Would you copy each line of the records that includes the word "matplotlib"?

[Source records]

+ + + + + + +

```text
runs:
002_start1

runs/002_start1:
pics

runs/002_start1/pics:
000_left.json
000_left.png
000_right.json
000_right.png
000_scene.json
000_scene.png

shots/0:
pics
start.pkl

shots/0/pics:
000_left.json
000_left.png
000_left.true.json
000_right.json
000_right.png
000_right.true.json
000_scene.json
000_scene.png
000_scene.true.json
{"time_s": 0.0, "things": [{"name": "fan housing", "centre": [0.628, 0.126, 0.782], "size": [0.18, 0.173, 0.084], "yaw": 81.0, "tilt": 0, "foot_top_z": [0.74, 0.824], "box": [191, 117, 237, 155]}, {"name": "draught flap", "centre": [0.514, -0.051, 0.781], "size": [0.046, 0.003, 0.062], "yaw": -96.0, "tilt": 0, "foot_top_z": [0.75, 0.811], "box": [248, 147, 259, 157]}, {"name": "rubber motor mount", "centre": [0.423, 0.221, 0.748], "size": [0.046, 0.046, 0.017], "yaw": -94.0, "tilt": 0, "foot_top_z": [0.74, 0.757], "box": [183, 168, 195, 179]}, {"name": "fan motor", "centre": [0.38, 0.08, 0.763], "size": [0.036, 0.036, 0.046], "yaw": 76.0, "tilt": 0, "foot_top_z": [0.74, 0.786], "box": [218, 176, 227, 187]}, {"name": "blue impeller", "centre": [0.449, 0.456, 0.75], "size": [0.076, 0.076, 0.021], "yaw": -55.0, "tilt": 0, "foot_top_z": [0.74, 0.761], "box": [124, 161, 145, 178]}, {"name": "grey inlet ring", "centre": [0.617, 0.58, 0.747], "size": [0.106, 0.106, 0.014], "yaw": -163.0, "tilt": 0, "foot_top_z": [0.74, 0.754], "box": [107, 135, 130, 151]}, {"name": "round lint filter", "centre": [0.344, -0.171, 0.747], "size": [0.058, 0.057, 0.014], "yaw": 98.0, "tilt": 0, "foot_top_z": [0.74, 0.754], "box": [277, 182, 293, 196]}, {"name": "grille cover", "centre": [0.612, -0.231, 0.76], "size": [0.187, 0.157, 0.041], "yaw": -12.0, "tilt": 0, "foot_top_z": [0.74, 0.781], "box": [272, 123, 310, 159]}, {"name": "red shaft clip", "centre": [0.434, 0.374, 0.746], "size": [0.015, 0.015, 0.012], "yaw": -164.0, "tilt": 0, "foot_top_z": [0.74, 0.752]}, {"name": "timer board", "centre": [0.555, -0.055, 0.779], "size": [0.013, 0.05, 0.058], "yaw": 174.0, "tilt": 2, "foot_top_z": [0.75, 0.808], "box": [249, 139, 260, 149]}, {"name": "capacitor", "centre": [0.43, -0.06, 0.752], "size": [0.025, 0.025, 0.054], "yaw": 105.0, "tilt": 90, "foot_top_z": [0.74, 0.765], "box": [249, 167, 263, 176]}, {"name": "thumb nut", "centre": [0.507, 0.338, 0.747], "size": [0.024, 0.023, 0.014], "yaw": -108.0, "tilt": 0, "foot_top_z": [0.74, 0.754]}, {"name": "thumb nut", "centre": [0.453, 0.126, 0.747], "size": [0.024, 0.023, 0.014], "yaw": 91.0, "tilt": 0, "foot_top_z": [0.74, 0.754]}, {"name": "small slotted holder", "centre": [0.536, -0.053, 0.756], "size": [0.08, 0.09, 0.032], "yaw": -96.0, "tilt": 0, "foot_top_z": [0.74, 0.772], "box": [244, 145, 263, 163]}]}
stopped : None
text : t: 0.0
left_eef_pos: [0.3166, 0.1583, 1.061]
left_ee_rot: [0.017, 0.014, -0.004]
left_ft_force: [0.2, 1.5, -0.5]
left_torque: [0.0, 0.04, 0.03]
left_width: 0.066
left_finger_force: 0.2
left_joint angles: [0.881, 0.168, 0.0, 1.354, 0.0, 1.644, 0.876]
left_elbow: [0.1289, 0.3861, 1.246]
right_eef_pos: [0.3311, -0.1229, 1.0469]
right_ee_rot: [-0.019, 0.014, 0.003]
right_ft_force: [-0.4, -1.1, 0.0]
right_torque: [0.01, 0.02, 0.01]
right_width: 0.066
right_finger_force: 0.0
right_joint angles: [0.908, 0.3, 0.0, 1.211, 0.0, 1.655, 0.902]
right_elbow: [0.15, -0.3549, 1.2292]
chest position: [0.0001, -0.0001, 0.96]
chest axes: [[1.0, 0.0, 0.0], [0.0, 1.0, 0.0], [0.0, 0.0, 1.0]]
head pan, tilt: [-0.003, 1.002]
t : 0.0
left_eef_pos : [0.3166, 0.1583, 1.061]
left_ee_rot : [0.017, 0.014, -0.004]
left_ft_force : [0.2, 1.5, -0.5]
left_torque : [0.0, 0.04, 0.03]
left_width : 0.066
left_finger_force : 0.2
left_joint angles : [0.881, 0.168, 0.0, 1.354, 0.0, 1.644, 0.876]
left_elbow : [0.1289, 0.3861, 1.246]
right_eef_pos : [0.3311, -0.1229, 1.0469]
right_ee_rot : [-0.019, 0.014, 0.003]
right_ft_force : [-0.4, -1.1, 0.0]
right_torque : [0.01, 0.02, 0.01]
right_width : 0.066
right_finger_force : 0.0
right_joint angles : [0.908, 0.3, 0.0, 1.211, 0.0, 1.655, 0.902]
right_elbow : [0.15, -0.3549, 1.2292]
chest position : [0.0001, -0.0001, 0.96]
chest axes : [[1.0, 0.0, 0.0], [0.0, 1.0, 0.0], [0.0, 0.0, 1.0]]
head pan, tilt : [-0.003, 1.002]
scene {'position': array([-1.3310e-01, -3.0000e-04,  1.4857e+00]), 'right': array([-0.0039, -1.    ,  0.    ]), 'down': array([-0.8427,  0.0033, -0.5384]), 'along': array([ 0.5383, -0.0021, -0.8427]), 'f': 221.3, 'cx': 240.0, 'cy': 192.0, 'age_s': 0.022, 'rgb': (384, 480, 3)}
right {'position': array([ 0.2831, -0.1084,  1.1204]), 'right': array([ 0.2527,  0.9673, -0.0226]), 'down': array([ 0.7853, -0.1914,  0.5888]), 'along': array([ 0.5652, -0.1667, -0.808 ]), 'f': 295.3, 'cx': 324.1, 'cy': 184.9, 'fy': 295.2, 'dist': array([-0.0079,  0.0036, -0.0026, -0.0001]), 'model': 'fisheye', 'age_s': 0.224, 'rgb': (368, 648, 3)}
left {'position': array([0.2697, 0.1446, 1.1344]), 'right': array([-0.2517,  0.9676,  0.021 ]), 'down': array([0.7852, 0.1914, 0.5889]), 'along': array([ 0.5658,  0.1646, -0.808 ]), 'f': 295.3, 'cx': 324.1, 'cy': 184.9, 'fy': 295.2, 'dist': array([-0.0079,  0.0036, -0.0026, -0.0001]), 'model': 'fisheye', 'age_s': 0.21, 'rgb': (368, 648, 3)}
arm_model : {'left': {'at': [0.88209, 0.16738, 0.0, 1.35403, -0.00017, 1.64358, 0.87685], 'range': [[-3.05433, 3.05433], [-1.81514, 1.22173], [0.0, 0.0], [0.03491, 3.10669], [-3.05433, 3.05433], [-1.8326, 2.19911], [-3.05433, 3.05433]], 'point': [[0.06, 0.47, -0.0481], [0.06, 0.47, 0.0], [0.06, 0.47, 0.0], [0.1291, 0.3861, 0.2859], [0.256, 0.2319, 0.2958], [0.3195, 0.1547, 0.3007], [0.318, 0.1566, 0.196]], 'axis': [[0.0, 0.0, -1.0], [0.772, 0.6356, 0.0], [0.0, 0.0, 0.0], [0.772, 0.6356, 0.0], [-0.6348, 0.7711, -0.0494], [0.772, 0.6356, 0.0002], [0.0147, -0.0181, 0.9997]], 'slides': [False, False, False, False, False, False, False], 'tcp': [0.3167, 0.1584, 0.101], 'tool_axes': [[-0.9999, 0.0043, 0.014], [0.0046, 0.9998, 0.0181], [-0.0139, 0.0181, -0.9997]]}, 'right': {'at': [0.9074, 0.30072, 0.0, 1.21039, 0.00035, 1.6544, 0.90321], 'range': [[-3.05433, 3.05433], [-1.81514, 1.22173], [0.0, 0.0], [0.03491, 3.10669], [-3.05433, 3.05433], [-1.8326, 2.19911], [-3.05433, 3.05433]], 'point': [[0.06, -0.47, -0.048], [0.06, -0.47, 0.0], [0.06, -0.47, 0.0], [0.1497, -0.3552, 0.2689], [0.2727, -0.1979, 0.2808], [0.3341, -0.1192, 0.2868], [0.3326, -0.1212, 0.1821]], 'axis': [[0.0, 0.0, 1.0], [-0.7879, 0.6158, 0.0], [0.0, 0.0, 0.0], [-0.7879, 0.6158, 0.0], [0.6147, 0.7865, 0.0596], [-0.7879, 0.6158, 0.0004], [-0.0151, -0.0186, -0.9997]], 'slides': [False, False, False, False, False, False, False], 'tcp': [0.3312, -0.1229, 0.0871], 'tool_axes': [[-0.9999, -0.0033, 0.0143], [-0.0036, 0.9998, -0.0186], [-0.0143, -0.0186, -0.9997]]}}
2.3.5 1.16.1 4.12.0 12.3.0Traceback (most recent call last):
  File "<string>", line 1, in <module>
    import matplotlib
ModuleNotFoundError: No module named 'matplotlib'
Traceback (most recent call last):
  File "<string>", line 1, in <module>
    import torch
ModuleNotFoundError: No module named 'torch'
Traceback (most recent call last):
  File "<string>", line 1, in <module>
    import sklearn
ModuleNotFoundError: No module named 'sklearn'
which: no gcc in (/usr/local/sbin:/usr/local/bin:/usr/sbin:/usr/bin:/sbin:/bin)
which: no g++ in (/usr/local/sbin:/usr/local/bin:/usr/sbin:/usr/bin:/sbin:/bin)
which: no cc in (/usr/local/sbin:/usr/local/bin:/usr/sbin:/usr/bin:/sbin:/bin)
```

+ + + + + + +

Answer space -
    import matplotlib
ModuleNotFoundError: No module named 'matplotlib'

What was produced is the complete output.